Jackie and Myra, my thoughts are with you. I'm 62, been suffering for 49 yrs, and feel my life is over too. Somehow we have to find strength from somewhere to carry on but very difficult with virtually no support down here on the south coast. Mental health system has been cut to the bone and if you are lucky enough to have a CPN Jackie, hang onto her for dear life as she's your link to getting further help. Never feel guilty if she thinks you haven't improved ... she's not walking in your shoes and should be on your side. Had to wait 7 months last year to see a second psychiatrist after 1st one was so useless I had to laugh at his unprofessionalism - totally unreal for someone to come to your house, just stare out the window (in a pair of shorts) and tell someone who'd just had a hip replacement to walk everyday to an off licence (er where?!) as if I was an alcolholic. Put me on a drug Pregabalin for anxiety (very bad side effects) and changed my ad to venlafaxine from sertraline (been on for over 15 yrs).
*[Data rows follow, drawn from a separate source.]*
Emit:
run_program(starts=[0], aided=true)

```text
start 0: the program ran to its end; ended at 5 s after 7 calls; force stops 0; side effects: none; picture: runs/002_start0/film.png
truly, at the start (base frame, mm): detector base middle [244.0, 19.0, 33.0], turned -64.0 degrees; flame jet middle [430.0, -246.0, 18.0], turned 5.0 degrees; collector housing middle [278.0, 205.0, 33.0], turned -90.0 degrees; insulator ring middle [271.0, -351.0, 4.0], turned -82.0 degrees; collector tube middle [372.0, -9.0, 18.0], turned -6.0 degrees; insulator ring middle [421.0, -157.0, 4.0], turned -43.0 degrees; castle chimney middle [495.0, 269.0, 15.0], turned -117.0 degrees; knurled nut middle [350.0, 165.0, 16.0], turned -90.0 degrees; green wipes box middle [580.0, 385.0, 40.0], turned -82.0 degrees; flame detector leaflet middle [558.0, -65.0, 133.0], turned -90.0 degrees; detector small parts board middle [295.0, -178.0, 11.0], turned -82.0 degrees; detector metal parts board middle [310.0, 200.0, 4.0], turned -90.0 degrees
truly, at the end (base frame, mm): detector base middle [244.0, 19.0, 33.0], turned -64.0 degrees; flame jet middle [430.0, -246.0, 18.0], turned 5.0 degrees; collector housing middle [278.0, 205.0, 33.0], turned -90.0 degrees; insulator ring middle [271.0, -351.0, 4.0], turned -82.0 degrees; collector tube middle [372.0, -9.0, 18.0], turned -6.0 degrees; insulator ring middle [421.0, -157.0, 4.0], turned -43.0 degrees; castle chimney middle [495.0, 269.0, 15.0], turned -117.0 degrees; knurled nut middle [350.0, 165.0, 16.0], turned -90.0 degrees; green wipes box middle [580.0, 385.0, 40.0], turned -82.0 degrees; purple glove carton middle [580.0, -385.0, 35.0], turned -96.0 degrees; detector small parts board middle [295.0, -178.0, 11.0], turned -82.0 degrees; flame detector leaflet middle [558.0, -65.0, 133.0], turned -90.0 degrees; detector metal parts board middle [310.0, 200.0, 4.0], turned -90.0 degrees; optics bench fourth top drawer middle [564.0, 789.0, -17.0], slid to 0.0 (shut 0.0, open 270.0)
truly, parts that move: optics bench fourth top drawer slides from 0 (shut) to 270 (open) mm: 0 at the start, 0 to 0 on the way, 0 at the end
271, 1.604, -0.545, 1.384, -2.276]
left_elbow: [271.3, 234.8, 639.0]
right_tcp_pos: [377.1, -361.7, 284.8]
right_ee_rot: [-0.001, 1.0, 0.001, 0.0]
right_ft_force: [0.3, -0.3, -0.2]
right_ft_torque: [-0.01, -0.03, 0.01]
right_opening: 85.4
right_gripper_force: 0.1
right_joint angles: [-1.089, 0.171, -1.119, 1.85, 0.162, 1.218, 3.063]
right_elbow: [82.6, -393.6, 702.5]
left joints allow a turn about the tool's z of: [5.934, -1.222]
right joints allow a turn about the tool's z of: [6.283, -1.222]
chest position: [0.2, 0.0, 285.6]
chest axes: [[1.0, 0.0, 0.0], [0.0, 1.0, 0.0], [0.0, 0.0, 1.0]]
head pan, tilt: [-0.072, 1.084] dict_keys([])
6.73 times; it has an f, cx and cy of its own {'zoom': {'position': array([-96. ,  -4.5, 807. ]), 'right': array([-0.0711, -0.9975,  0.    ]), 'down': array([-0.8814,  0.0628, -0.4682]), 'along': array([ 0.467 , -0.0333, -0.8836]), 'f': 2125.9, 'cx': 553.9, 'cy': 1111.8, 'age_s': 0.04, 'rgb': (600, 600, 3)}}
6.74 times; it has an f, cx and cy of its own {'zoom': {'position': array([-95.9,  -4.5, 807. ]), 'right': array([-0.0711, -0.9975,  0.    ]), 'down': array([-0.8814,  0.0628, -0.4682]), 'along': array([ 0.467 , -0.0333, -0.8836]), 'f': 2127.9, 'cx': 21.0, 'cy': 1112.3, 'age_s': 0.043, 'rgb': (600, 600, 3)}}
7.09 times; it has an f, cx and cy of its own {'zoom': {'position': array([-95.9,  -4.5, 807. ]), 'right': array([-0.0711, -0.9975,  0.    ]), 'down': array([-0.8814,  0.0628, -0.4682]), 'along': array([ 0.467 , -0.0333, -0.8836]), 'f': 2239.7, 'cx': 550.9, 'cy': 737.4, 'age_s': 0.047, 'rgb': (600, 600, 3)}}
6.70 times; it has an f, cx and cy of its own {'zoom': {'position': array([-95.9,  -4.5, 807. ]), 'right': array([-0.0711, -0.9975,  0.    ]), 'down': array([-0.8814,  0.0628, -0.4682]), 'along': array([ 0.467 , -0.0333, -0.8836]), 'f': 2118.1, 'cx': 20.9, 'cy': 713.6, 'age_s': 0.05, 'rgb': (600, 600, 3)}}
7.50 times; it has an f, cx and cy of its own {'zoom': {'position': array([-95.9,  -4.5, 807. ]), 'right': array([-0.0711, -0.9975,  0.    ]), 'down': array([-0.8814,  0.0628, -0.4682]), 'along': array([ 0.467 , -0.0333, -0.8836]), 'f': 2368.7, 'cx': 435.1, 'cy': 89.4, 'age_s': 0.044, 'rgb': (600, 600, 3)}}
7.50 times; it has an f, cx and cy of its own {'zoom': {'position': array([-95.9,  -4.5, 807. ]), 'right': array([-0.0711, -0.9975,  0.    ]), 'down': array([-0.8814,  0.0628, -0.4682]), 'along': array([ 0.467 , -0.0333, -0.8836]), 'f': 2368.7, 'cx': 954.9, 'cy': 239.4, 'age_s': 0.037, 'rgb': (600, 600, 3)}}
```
Felt like just another name to cross off the list and on to the next poor soul. 2nd psychiatrist put me on mirtazapine as well as the venlafaxine - often go for 24 hrs with no sleep (not good) and hate taking sleeping pills. Also take 5mg diazepam when I have to because lorazepam (ativan) is a much stronger tranq and highly addictive if you abuse it (know from experience). Have weaned myself off the mirtazapine as felt like a zombie and it's well known as a weight gainer, like olanzapine and ametryptaline and if your unlucky enough to have mobility issues then you really have to way up the pros and cons. I would do anything to be able to walk my dog over the downs again with no pain.

Hope you don't mind my butting into your conversation but it really touched a raw nerve. Am sitting here with a blown up tree trunk leg after a knee replacement and now have a great DVT to try and get rid of. Hugs and love to the pair of you ... we WILL fight on xx

darkshadow profile image
darkshadow

Hello, scraggybird. Of course I don't mind you joining in the conversation. We must all stick together.You've had a long time of struggle and have found out the hard way about side effects.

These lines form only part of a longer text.